This repo contains code and data for Learning to Estimate External Forces of Human Motion in Video, ACMMM 2022.

Update

  • (10/08/2023) Released ForcePosev1.1
    • Include toe and heel keypoint detections using AlphaPose (Coco Wholebody+256x192+ResNet50)
    • Include center-of-pressure (cop) data points
    • Fix misalignment between RGB videos and force plate (and mocap data)

Data

Download data here (ForcePosev1.0)

ForcePose contains motion capture markers, coco detections, and force plate magnitudes for the following movements (triangulated COCO detections shown):

GIF

The ForcePose dataset contains 168 movements and 8 subjects (6 train, 2 validation).

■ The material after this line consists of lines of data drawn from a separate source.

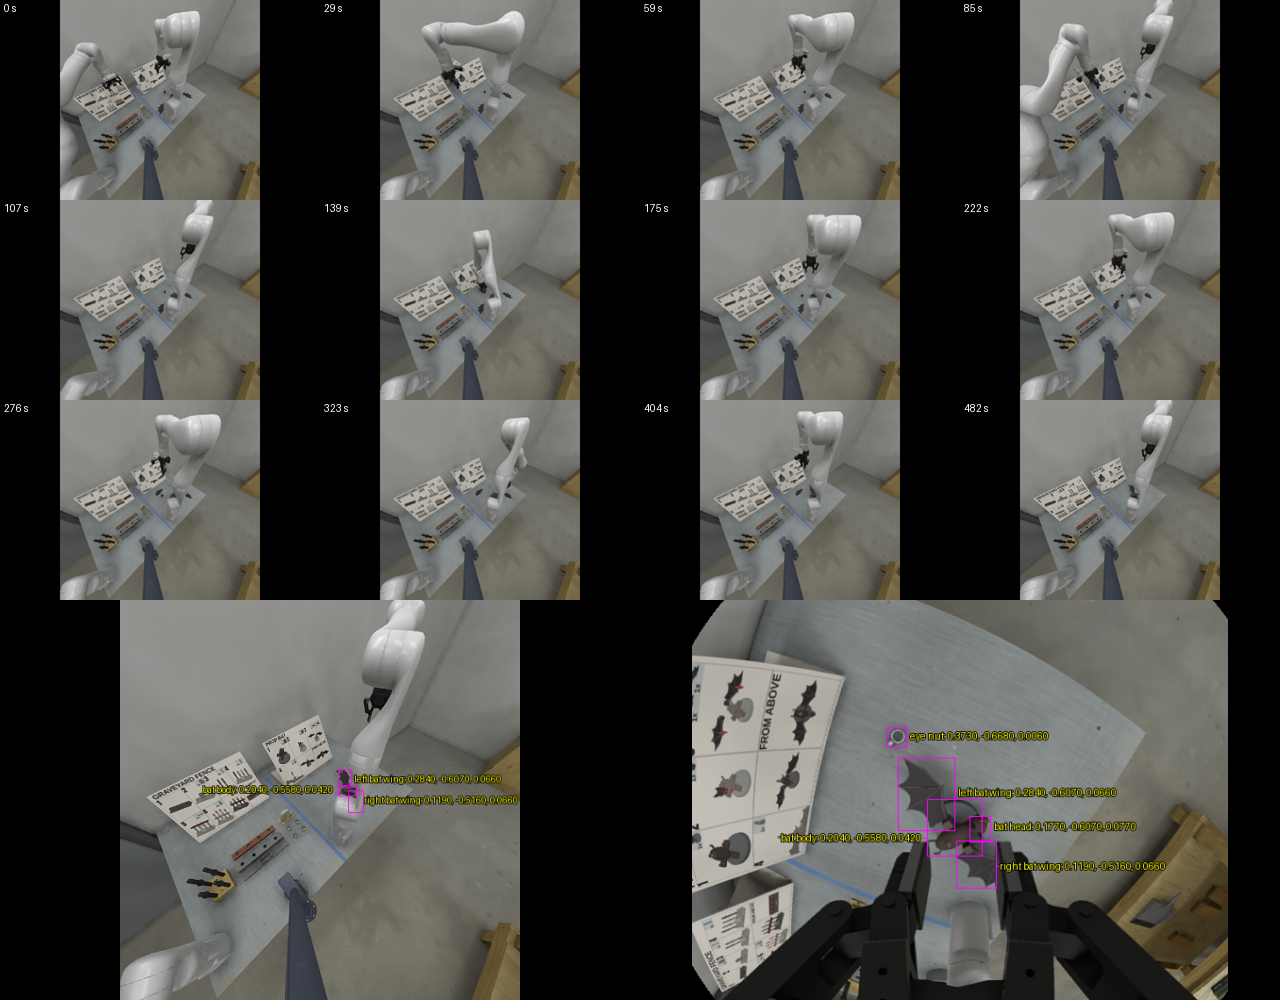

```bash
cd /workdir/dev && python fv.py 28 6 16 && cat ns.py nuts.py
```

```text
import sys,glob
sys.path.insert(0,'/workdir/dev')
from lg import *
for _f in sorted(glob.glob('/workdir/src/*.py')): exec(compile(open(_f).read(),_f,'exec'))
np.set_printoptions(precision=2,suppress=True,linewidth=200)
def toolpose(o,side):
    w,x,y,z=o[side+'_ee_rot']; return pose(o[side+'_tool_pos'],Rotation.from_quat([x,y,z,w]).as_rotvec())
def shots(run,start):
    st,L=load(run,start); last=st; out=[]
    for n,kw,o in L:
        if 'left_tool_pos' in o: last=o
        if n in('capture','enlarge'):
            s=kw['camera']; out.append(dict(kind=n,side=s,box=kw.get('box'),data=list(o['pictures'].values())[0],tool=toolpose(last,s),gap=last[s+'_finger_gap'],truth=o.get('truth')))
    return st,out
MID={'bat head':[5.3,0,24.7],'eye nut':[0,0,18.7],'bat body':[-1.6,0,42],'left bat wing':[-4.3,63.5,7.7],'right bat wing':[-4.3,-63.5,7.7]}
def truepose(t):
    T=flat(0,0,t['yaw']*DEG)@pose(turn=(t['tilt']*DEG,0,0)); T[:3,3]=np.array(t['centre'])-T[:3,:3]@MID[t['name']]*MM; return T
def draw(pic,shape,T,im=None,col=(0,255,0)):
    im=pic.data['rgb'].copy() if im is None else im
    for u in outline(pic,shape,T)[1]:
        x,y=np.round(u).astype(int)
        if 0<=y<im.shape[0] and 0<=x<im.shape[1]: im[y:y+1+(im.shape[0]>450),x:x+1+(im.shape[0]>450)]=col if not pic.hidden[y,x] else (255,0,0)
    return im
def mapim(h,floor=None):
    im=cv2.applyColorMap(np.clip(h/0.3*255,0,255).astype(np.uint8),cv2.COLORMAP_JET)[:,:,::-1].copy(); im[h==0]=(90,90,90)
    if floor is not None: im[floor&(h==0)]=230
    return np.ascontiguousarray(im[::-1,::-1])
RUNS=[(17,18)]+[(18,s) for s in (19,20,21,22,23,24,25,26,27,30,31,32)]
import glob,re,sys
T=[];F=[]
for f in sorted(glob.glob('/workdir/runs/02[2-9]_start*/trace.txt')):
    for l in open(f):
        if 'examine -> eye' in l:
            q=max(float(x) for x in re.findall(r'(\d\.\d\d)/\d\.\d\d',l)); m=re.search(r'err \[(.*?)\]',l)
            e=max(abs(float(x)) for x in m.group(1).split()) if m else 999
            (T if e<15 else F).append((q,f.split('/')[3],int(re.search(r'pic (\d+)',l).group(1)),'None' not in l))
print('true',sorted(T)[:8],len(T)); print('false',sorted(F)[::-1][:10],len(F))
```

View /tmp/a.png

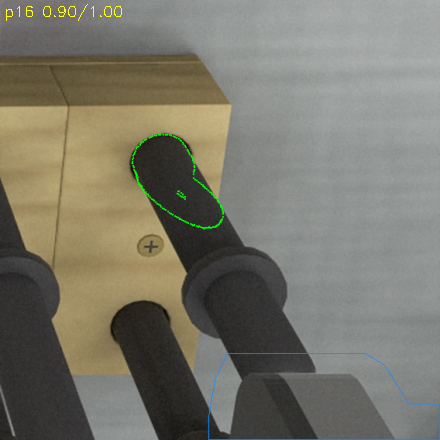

124 trials/movements in train 44 trials/movements in validation

Each sample contains multiple camera views (up to 8), 2D pose predictions on each view, triangulated poses for each time step, and corresponding Ground Reaction Forces (GRFs). The RGB data is recorded 50 fps, the motion capture at 100 fps, and the force plates at 600 fps.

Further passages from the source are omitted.